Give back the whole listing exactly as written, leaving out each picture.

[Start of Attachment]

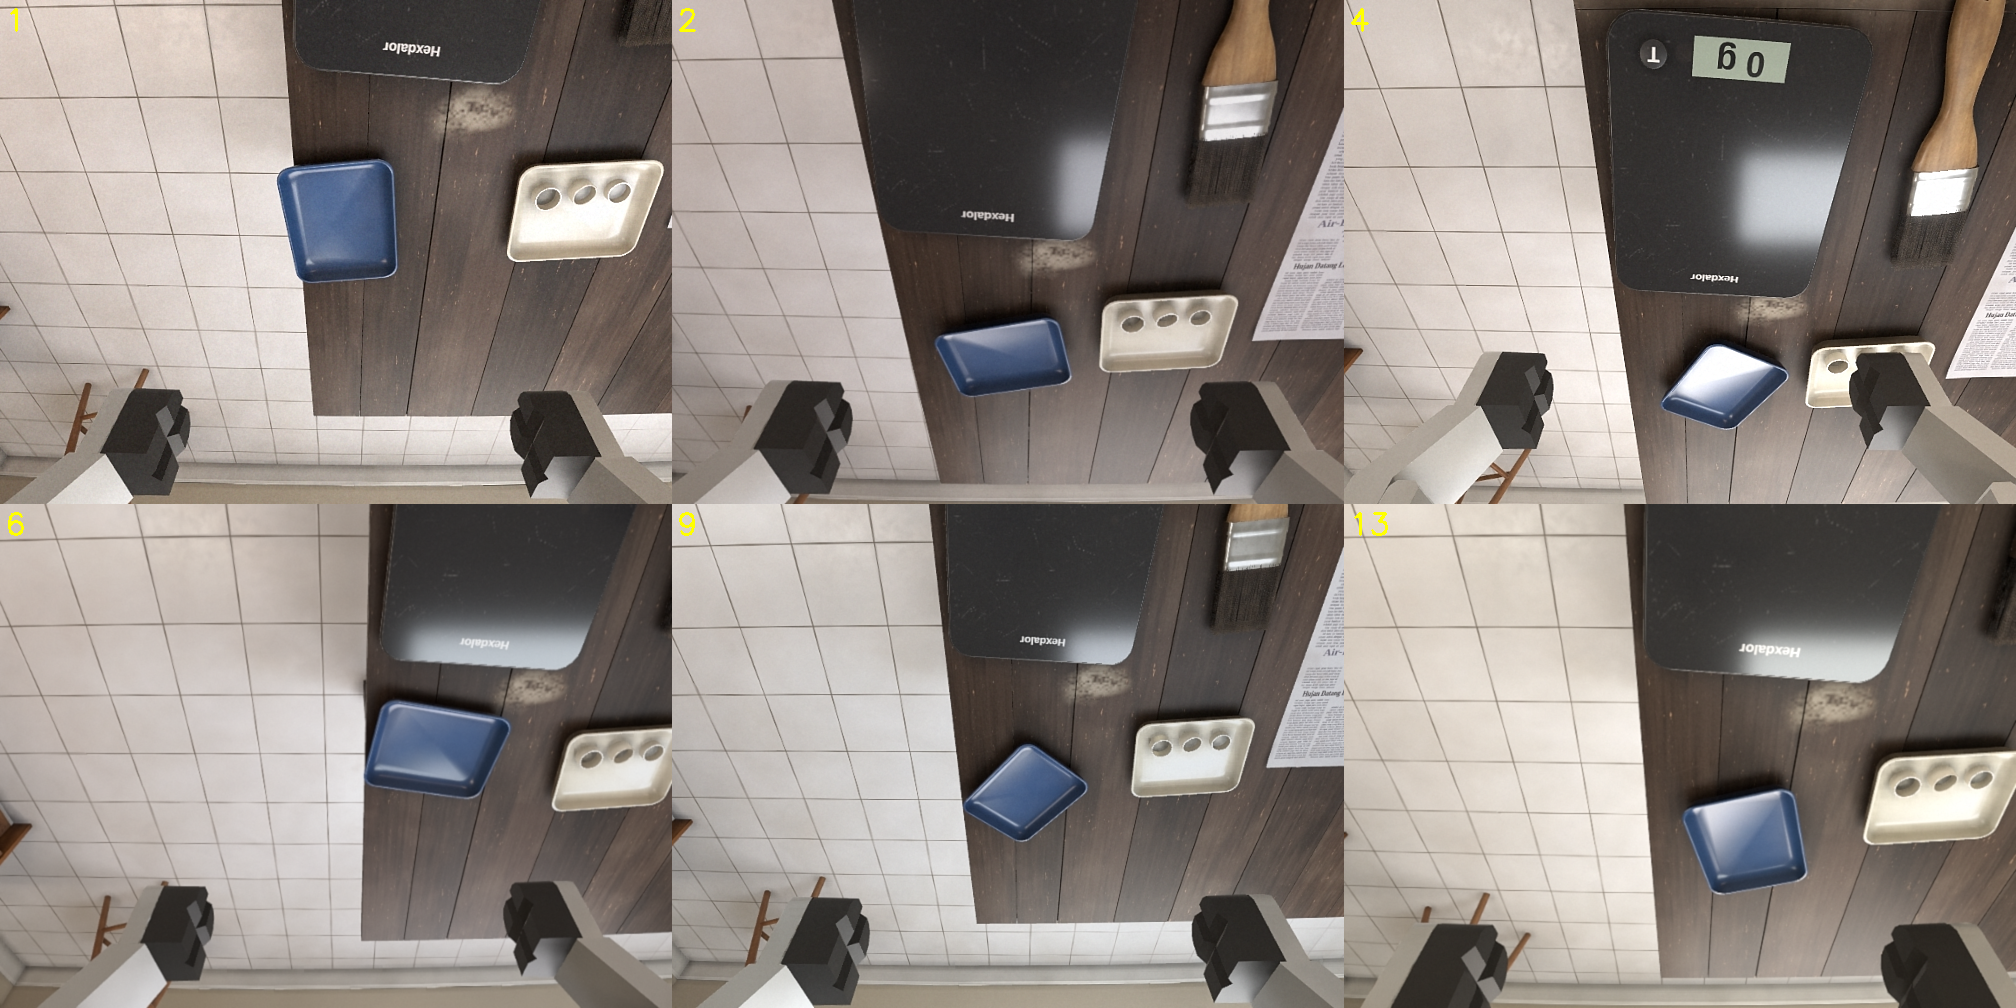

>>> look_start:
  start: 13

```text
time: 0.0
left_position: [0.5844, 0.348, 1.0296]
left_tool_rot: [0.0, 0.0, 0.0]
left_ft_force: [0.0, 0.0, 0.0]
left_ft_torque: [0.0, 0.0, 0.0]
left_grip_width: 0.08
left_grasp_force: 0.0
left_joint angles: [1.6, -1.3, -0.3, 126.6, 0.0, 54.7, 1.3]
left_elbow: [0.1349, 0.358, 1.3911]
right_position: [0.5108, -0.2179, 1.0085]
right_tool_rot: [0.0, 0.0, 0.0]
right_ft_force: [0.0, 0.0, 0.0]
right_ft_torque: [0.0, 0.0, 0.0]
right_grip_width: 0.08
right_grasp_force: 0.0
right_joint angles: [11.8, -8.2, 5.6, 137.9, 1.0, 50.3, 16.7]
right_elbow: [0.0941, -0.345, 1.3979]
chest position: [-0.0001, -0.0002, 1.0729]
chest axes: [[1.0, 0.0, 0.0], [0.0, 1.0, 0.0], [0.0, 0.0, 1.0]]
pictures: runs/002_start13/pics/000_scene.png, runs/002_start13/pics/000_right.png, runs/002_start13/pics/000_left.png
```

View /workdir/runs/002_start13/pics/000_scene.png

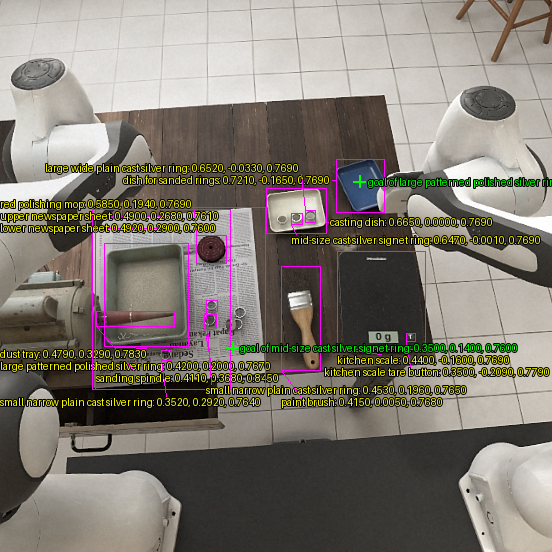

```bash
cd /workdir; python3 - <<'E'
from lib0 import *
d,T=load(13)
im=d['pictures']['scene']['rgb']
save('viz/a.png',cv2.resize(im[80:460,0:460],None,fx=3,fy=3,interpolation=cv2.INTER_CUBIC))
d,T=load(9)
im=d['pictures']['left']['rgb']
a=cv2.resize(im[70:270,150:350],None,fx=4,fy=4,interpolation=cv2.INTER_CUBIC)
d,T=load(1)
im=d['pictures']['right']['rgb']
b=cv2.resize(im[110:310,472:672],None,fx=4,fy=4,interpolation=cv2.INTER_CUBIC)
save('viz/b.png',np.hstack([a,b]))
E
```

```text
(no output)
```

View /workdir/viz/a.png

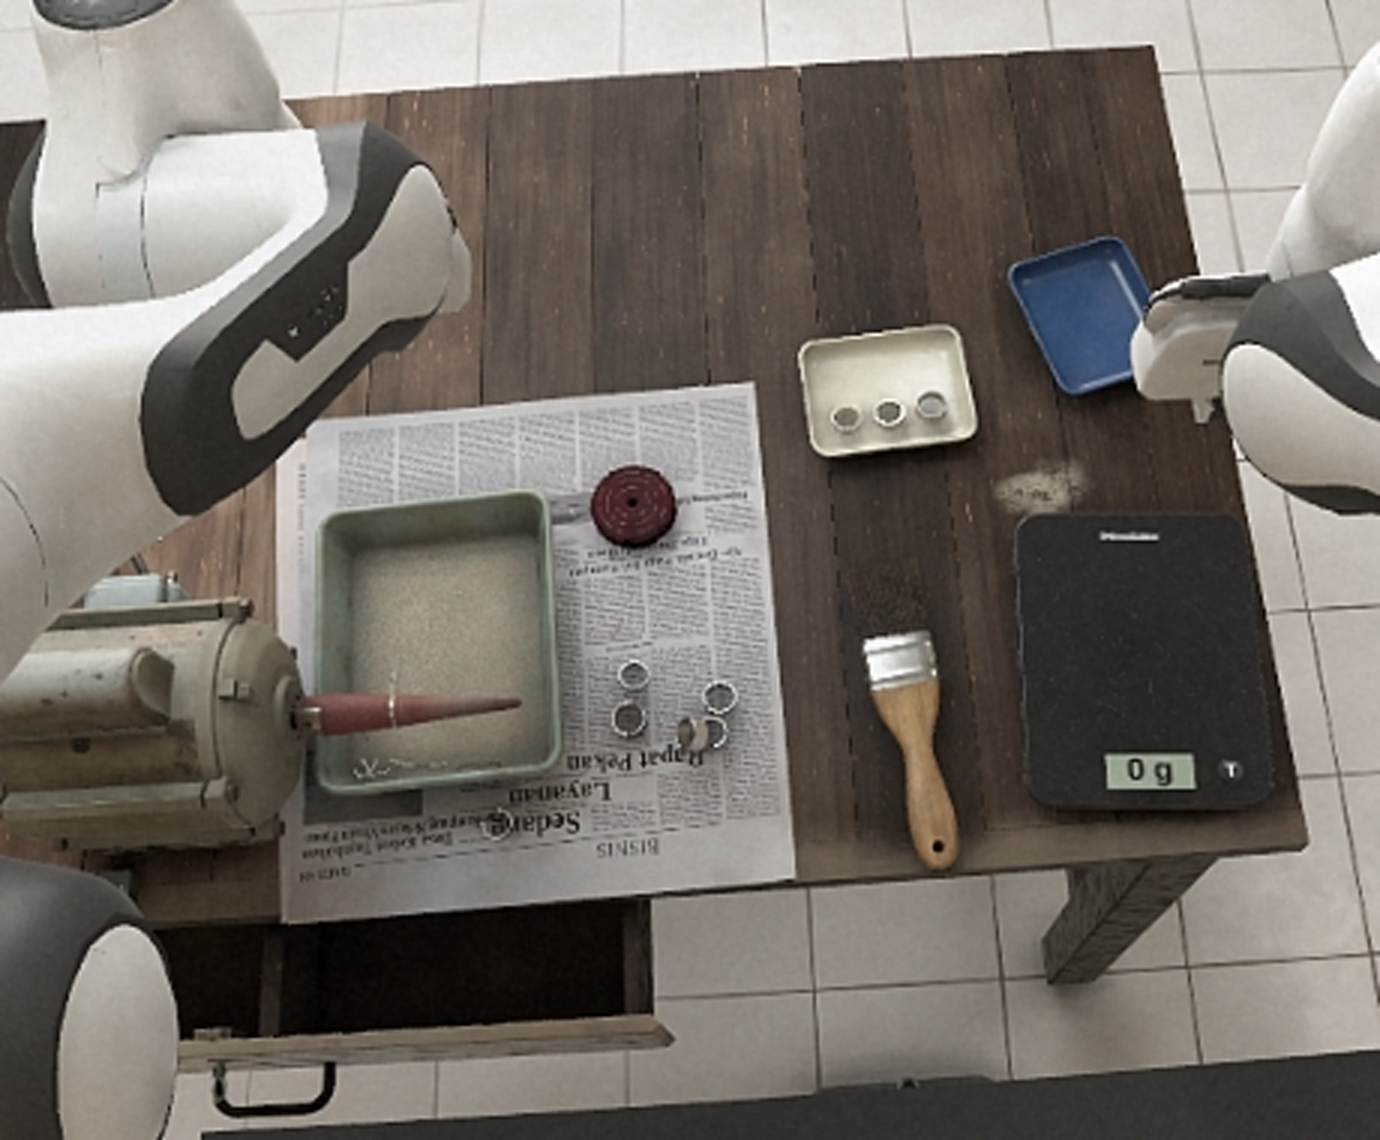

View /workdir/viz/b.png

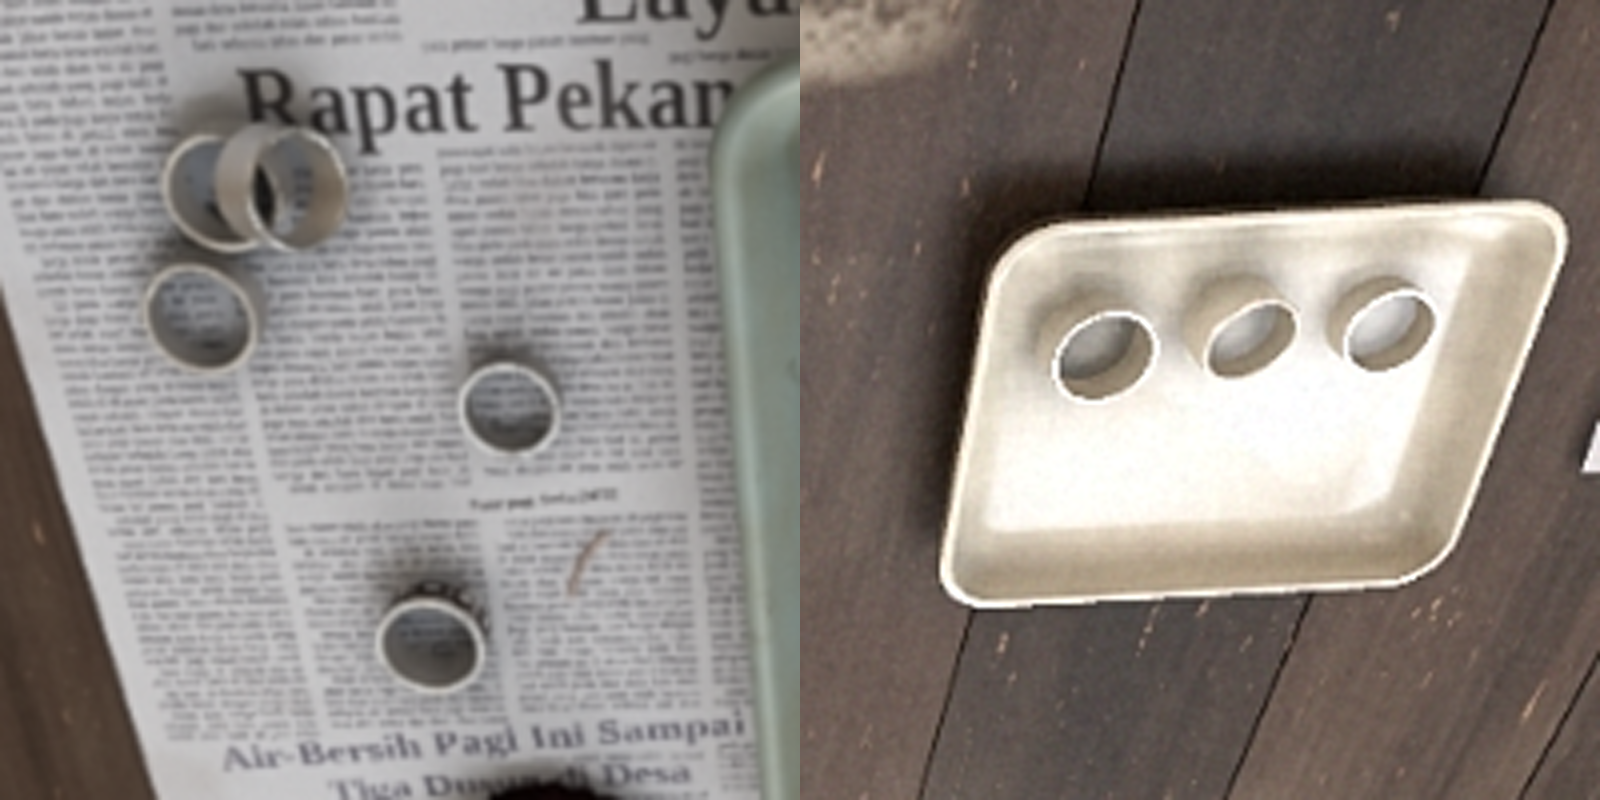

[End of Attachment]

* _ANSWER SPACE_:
>>> look_start:
  start: 13

```text
time: 0.0
left_position: [0.5844, 0.348, 1.0296]
left_tool_rot: [0.0, 0.0, 0.0]
left_ft_force: [0.0, 0.0, 0.0]
left_ft_torque: [0.0, 0.0, 0.0]
left_grip_width: 0.08
left_grasp_force: 0.0
left_joint angles: [1.6, -1.3, -0.3, 126.6, 0.0, 54.7, 1.3]
left_elbow: [0.1349, 0.358, 1.3911]
right_position: [0.5108, -0.2179, 1.0085]
right_tool_rot: [0.0, 0.0, 0.0]
right_ft_force: [0.0, 0.0, 0.0]
right_ft_torque: [0.0, 0.0, 0.0]
right_grip_width: 0.08
right_grasp_force: 0.0
right_joint angles: [11.8, -8.2, 5.6, 137.9, 1.0, 50.3, 16.7]
right_elbow: [0.0941, -0.345, 1.3979]
chest position: [-0.0001, -0.0002, 1.0729]
chest axes: [[1.0, 0.0, 0.0], [0.0, 1.0, 0.0], [0.0, 0.0, 1.0]]
pictures: runs/002_start13/pics/000_scene.png, runs/002_start13/pics/000_right.png, runs/002_start13/pics/000_left.png
```

View /workdir/runs/002_start13/pics/000_scene.png


```bash
cd /workdir; python3 - <<'E'
from lib0 import *
d,T=load(13)
im=d['pictures']['scene']['rgb']
save('viz/a.png',cv2.resize(im[80:460,0:460],None,fx=3,fy=3,interpolation=cv2.INTER_CUBIC))
d,T=load(9)
im=d['pictures']['left']['rgb']
a=cv2.resize(im[70:270,150:350],None,fx=4,fy=4,interpolation=cv2.INTER_CUBIC)
d,T=load(1)
im=d['pictures']['right']['rgb']
b=cv2.resize(im[110:310,472:672],None,fx=4,fy=4,interpolation=cv2.INTER_CUBIC)
save('viz/b.png',np.hstack([a,b]))
E
```

```text
(no output)
```

View /workdir/viz/a.png


View /workdir/viz/b.png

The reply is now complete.